The German Green Party was not the first Green Party in Europe to have members elected nationally but the impression was created that they had been, because they attracted the most media attention: The German Greens, contended in their first national election in the 1980 federal election. They started as a provisional coalition of civic groups and political campaigns which, together, felt their interests were not expressed by the conventional parties. After contesting the 1979 European elections they held a conference which identified Four Pillars of the Green Party which all groups in the original alliance could agree as the basis of a common Party platform: welding these groups together as a single Party. This statement of principles has since been utilised by many Green Parties around the world. It was this party that first coined the term "Green" ("Grün" in German) and adopted the sunflower symbol. The term "Green" was coined by one of the founders of the German Green Party, Petra Kelly, after she visited Australia and saw the actions of the Builders Labourers Federation and their green ban actions. In the 1983 federal election, the Greens won 27 seats in the Bundestag.

Further developments

The first Canadian foray into green politics took place in the Maritimes when 11 independent candidates (including one in Montreal and one in Toronto) ran in the 1980 federal election under the banner of the Small Party. Inspired by Schumacher's Small is Beautiful, the Small Party candidates ran for the expressed purpose of putting forward an anti-nuclear platform in that election. It was not registered as an official party, but some participants in that effort went on to form the Green Party of Canada in 1983 (the Ontario Greens and British Columbia Greens were also formed that year). Current Green Party of Canada leader Elizabeth May was the instigator and one of the candidates of the Small Party and she was eventually elected as a member of the Green Party in 2011 Canadian federal election.

In Finland, the Green League became the first European Green Party to form part of a state-level Cabinet in 1995. The German Greens followed, forming a government with the Social Democratic Party of Germany (the "Red-Green Alliance") from 1998 to 2005. In 2001, they reached an agreement to end reliance on nuclear power in Germany, and agreed to remain in coalition and support the German government of Chancellor Gerhard Schröder in the 2001 Afghan War. This put them at odds with many Greens worldwide, but demonstrated that they were capable of difficult political tradeoffs.

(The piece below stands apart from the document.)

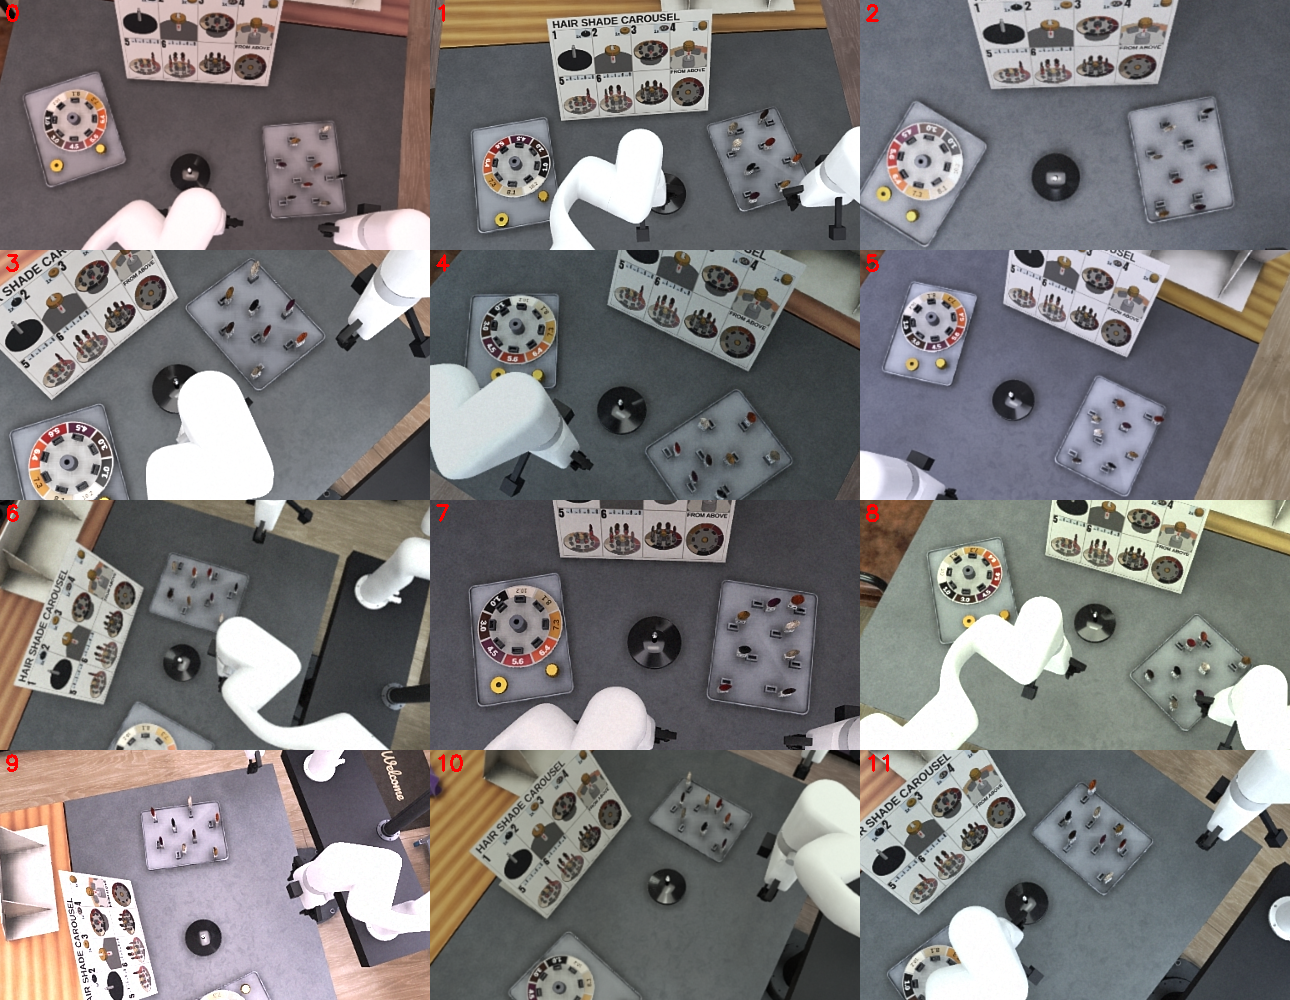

In Latvia, Indulis Emsis, leader of the Green Party and part of the Union of Greens and Farmers, an alliance of a Nordic agrarian party and the Green Party, was Prime Minister of Latvia for ten months in 2004, making him the first Green politician to lead a country in the history of the world. In 2015, Emsis' party colleague, Raimonds Vējonis, was elected President of Latvia by the Latvian parliament. Vējonis became the first green head of state worldwide.

In the German state of Baden-Württenburg, the Green Party became the leader of the coalition with the Social Democrats after finishing second in the 2011 Baden-Württemberg state election. In the following state election, 2016, the Green Party became the strongest party for the first time in a German Landtag.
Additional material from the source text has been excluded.